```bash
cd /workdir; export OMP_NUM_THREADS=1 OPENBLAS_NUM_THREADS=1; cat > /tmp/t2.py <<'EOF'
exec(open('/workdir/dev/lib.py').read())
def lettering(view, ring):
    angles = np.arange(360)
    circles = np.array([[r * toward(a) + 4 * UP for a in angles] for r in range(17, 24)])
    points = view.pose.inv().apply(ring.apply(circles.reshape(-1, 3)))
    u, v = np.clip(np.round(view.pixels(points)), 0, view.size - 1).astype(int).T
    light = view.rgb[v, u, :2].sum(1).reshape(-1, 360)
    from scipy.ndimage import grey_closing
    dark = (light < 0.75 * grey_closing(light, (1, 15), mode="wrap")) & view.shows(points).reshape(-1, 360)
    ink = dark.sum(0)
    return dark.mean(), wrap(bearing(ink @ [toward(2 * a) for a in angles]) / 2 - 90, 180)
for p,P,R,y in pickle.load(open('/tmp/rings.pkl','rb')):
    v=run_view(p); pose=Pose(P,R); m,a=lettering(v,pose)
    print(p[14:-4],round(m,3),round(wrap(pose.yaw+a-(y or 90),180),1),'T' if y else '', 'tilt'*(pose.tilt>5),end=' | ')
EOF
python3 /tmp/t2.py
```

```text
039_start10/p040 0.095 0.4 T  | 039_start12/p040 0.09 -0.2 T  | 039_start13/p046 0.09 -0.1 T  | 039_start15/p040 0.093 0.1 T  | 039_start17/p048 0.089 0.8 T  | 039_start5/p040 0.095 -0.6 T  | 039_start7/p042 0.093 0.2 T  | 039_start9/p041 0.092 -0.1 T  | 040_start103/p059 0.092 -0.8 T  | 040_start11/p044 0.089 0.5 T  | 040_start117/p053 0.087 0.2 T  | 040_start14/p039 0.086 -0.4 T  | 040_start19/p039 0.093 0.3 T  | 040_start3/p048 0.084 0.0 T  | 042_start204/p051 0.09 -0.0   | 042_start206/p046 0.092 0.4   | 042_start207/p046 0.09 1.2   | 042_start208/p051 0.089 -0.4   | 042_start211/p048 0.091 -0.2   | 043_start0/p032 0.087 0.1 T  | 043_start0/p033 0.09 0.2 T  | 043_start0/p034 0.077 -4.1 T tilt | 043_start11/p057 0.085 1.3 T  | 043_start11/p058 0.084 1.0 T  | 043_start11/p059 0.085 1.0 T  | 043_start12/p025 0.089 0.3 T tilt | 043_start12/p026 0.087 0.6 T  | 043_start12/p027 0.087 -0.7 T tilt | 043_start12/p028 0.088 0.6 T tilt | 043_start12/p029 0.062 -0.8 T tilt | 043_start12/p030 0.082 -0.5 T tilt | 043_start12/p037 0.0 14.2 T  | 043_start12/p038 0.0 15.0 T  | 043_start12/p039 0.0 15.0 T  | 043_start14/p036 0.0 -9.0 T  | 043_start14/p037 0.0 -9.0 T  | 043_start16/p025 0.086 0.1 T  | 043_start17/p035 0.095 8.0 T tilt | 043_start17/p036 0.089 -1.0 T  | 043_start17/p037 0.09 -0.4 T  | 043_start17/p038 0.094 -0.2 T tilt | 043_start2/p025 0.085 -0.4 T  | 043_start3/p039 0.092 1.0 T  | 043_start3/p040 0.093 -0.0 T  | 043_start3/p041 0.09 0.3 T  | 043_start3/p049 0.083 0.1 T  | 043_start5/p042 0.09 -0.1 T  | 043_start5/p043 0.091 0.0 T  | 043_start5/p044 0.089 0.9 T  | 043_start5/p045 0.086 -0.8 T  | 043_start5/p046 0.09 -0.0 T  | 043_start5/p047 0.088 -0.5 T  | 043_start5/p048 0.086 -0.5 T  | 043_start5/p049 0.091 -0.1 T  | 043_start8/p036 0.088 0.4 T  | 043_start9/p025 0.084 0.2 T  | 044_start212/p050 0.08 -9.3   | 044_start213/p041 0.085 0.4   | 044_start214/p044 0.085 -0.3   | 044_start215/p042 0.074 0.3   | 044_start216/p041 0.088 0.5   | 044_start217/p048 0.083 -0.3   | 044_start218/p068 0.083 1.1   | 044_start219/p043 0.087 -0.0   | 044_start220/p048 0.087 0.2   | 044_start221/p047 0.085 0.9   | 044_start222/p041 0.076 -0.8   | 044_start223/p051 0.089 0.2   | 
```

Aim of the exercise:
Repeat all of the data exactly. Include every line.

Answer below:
```bash
cd /workdir; export OMP_NUM_THREADS=1 OPENBLAS_NUM_THREADS=1; cat > /tmp/t2.py <<'EOF'
exec(open('/workdir/dev/lib.py').read())
def lettering(view, ring):
    angles = np.arange(360)
    circles = np.array([[r * toward(a) + 4 * UP for a in angles] for r in range(17, 24)])
    points = view.pose.inv().apply(ring.apply(circles.reshape(-1, 3)))
    u, v = np.clip(np.round(view.pixels(points)), 0, view.size - 1).astype(int).T
    light = view.rgb[v, u, :2].sum(1).reshape(-1, 360)
    from scipy.ndimage import grey_closing
    dark = (light < 0.75 * grey_closing(light, (1, 15), mode="wrap")) & view.shows(points).reshape(-1, 360)
    ink = dark.sum(0)
    return dark.mean(), wrap(bearing(ink @ [toward(2 * a) for a in angles]) / 2 - 90, 180)
for p,P,R,y in pickle.load(open('/tmp/rings.pkl','rb')):
    v=run_view(p); pose=Pose(P,R); m,a=lettering(v,pose)
    print(p[14:-4],round(m,3),round(wrap(pose.yaw+a-(y or 90),180),1),'T' if y else '', 'tilt'*(pose.tilt>5),end=' | ')
EOF
python3 /tmp/t2.py
```

```text
039_start10/p040 0.095 0.4 T  | 039_start12/p040 0.09 -0.2 T  | 039_start13/p046 0.09 -0.1 T  | 039_start15/p040 0.093 0.1 T  | 039_start17/p048 0.089 0.8 T  | 039_start5/p040 0.095 -0.6 T  | 039_start7/p042 0.093 0.2 T  | 039_start9/p041 0.092 -0.1 T  | 040_start103/p059 0.092 -0.8 T  | 040_start11/p044 0.089 0.5 T  | 040_start117/p053 0.087 0.2 T  | 040_start14/p039 0.086 -0.4 T  | 040_start19/p039 0.093 0.3 T  | 040_start3/p048 0.084 0.0 T  | 042_start204/p051 0.09 -0.0   | 042_start206/p046 0.092 0.4   | 042_start207/p046 0.09 1.2   | 042_start208/p051 0.089 -0.4   | 042_start211/p048 0.091 -0.2   | 043_start0/p032 0.087 0.1 T  | 043_start0/p033 0.09 0.2 T  | 043_start0/p034 0.077 -4.1 T tilt | 043_start11/p057 0.085 1.3 T  | 043_start11/p058 0.084 1.0 T  | 043_start11/p059 0.085 1.0 T  | 043_start12/p025 0.089 0.3 T tilt | 043_start12/p026 0.087 0.6 T  | 043_start12/p027 0.087 -0.7 T tilt | 043_start12/p028 0.088 0.6 T tilt | 043_start12/p029 0.062 -0.8 T tilt | 043_start12/p030 0.082 -0.5 T tilt | 043_start12/p037 0.0 14.2 T  | 043_start12/p038 0.0 15.0 T  | 043_start12/p039 0.0 15.0 T  | 043_start14/p036 0.0 -9.0 T  | 043_start14/p037 0.0 -9.0 T  | 043_start16/p025 0.086 0.1 T  | 043_start17/p035 0.095 8.0 T tilt | 043_start17/p036 0.089 -1.0 T  | 043_start17/p037 0.09 -0.4 T  | 043_start17/p038 0.094 -0.2 T tilt | 043_start2/p025 0.085 -0.4 T  | 043_start3/p039 0.092 1.0 T  | 043_start3/p040 0.093 -0.0 T  | 043_start3/p041 0.09 0.3 T  | 043_start3/p049 0.083 0.1 T  | 043_start5/p042 0.09 -0.1 T  | 043_start5/p043 0.091 0.0 T  | 043_start5/p044 0.089 0.9 T  | 043_start5/p045 0.086 -0.8 T  | 043_start5/p046 0.09 -0.0 T  | 043_start5/p047 0.088 -0.5 T  | 043_start5/p048 0.086 -0.5 T  | 043_start5/p049 0.091 -0.1 T  | 043_start8/p036 0.088 0.4 T  | 043_start9/p025 0.084 0.2 T  | 044_start212/p050 0.08 -9.3   | 044_start213/p041 0.085 0.4   | 044_start214/p044 0.085 -0.3   | 044_start215/p042 0.074 0.3   | 044_start216/p041 0.088 0.5   | 044_start217/p048 0.083 -0.3   | 044_start218/p068 0.083 1.1   | 044_start219/p043 0.087 -0.0   | 044_start220/p048 0.087 0.2   | 044_start221/p047 0.085 0.9   | 044_start222/p041 0.076 -0.8   | 044_start223/p051 0.089 0.2   | 
```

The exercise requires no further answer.